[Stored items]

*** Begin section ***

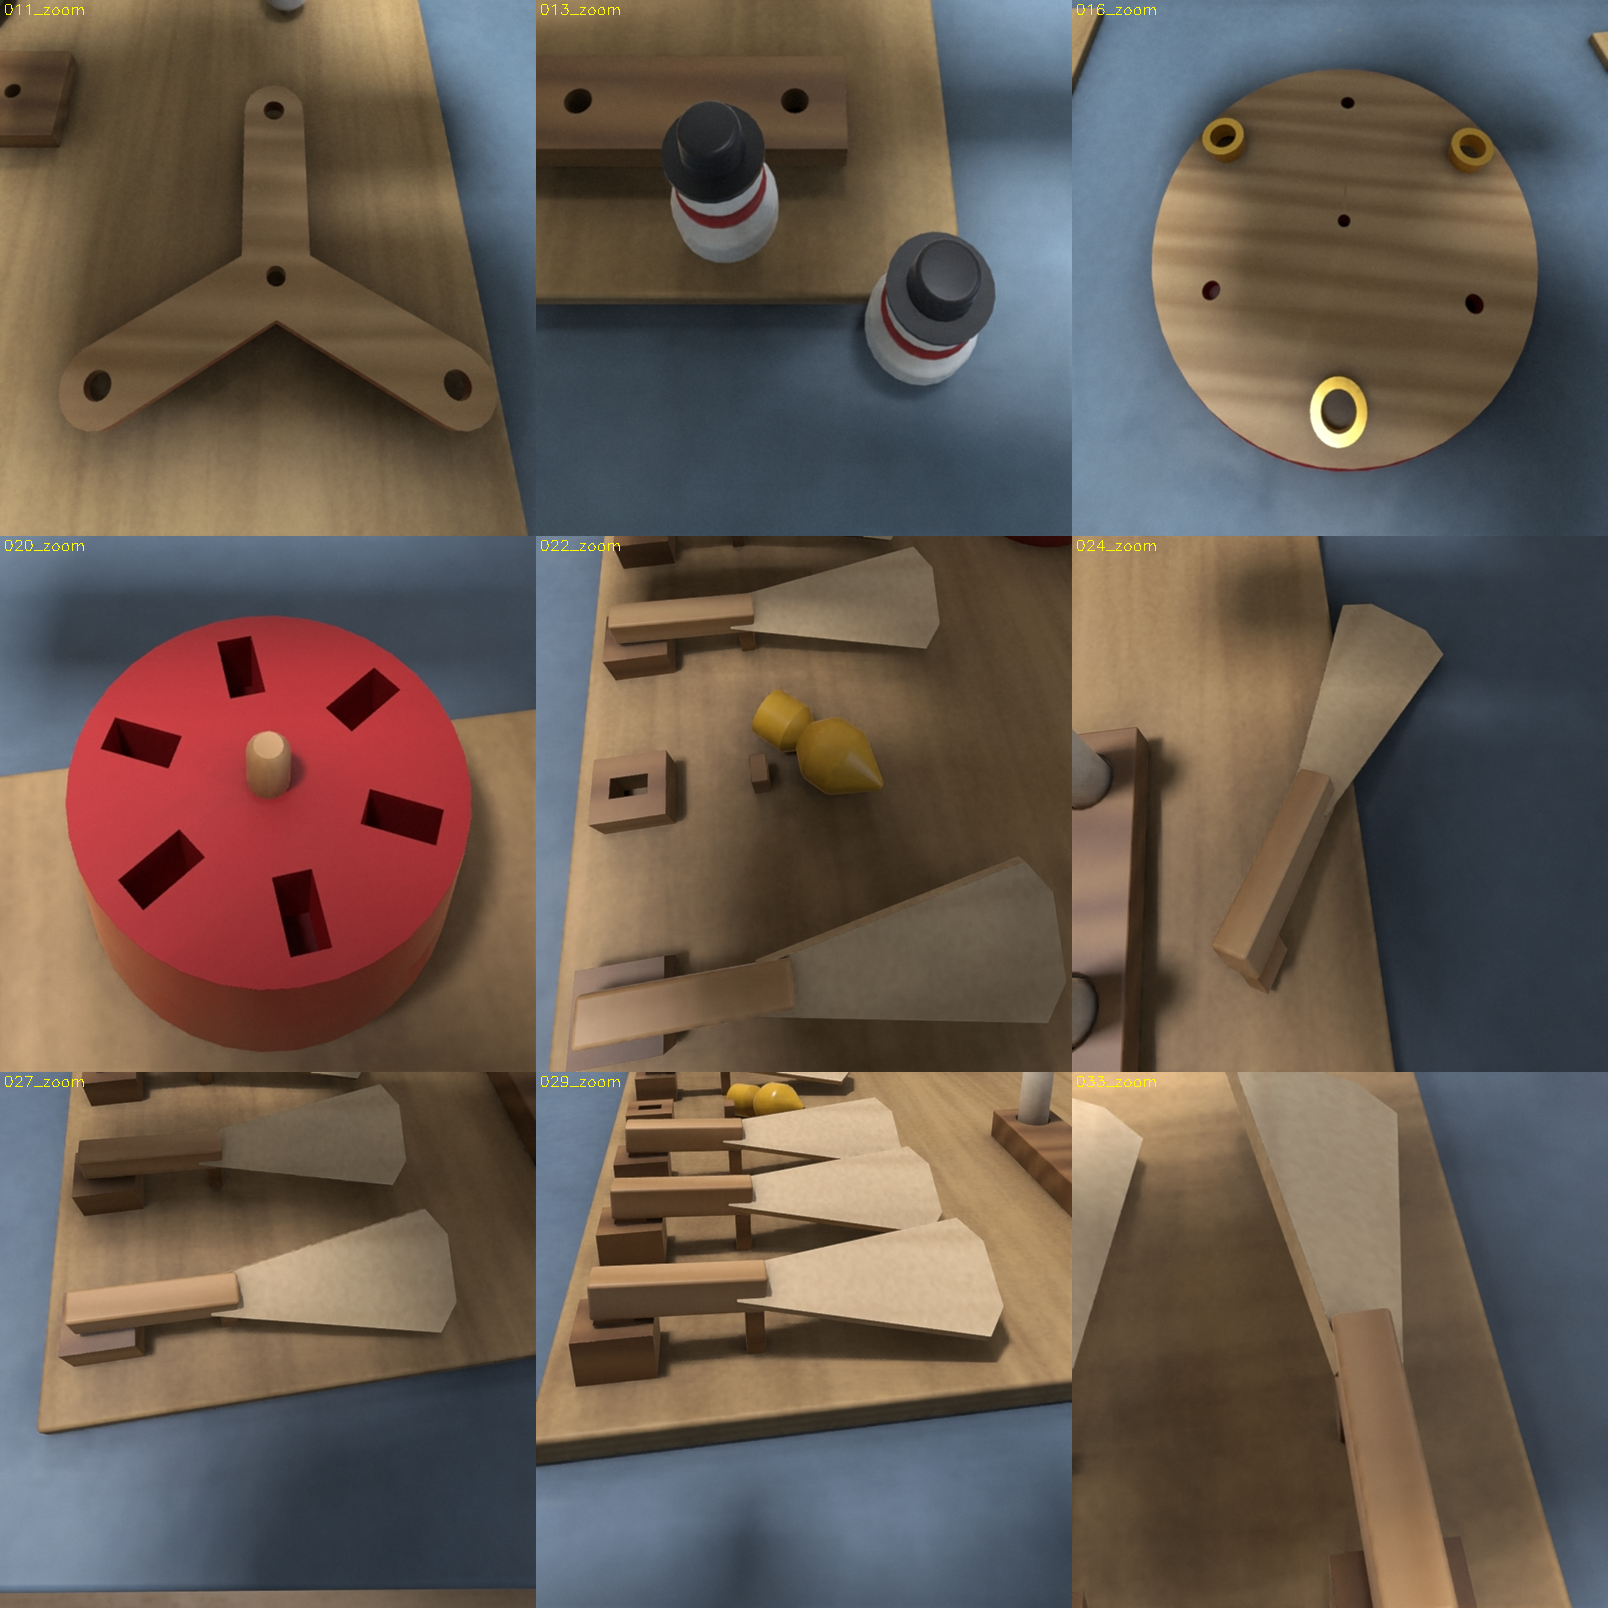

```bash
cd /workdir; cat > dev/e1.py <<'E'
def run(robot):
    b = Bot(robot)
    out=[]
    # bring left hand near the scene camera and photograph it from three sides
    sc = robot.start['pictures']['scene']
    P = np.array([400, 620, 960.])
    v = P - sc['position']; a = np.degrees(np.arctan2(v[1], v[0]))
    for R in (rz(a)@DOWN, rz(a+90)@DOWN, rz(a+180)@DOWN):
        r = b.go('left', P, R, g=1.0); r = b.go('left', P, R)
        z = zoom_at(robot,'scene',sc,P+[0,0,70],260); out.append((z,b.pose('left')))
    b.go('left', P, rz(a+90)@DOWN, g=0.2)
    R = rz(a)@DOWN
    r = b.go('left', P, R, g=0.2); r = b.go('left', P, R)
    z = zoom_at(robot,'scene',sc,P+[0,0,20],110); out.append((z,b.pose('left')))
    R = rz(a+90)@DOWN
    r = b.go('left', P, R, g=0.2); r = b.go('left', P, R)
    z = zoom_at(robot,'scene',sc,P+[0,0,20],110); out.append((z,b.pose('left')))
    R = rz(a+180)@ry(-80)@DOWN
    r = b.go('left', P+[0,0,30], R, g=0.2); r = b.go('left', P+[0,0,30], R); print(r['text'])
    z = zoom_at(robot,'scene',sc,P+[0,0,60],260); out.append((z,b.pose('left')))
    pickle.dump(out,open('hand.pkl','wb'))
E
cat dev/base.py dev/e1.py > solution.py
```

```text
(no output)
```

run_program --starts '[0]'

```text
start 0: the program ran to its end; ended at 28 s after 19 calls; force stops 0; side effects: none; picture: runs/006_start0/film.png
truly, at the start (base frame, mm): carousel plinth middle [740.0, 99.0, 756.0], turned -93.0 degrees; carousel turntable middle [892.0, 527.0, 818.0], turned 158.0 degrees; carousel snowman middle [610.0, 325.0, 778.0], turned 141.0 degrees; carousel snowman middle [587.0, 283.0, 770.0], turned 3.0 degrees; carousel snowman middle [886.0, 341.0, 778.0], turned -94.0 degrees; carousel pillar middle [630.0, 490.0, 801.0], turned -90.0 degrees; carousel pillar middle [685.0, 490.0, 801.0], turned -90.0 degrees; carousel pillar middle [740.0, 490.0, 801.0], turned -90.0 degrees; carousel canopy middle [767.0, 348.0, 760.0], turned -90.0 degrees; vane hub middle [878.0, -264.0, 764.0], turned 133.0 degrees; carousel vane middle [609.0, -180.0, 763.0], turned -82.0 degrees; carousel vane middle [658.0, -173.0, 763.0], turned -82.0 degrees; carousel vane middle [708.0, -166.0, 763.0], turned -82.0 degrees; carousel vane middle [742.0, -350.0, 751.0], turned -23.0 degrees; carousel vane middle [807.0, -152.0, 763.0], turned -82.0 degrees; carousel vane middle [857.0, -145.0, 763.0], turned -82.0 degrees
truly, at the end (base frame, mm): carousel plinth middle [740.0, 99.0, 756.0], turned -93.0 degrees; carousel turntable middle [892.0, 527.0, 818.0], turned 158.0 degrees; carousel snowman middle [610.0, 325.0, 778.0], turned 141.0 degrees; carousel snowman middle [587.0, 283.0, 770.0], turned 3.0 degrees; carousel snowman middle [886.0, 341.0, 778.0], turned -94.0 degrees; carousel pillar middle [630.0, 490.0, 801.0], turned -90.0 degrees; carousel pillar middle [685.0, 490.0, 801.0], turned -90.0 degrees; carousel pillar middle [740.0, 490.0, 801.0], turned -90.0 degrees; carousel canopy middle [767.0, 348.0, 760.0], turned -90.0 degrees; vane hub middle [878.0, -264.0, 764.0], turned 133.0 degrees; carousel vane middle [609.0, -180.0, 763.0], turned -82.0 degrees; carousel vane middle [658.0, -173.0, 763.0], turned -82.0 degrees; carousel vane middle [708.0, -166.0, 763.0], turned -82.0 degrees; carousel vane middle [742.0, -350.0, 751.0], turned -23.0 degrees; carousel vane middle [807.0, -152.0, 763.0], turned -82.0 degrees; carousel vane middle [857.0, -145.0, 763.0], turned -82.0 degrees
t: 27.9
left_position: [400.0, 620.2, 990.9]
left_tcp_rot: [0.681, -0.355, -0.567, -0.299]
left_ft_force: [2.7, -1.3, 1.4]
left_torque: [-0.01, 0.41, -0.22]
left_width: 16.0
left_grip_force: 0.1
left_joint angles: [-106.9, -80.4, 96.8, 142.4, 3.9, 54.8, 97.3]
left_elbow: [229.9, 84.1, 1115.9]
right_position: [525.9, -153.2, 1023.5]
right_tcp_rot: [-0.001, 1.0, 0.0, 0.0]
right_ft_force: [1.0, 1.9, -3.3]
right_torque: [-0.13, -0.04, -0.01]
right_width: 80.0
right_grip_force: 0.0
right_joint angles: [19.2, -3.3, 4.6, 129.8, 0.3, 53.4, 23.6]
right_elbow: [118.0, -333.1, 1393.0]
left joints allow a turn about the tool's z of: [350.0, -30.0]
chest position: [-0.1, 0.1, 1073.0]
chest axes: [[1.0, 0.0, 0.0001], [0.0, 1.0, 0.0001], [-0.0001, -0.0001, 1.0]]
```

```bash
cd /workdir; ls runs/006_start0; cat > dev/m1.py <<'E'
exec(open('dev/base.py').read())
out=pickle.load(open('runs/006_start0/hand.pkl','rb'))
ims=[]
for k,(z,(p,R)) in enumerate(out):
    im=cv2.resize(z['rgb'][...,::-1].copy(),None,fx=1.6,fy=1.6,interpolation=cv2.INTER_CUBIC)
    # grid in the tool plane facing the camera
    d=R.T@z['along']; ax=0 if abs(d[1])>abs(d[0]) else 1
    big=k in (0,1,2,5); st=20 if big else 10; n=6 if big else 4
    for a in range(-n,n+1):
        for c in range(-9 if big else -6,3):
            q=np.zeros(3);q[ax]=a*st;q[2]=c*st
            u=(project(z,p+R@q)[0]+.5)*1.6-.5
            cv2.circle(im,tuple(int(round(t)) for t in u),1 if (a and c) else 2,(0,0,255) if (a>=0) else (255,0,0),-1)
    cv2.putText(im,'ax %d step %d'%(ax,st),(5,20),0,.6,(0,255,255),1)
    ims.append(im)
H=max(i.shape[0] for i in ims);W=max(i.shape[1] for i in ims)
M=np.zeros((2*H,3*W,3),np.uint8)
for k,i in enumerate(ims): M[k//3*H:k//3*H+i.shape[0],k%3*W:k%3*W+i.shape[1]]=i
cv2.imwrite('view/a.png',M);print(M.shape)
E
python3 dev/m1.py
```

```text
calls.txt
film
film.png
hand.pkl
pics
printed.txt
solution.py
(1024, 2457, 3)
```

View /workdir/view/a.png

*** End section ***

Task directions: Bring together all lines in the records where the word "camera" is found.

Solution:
    # bring left hand near the scene camera and photograph it from three sides
    # grid in the tool plane facing the camera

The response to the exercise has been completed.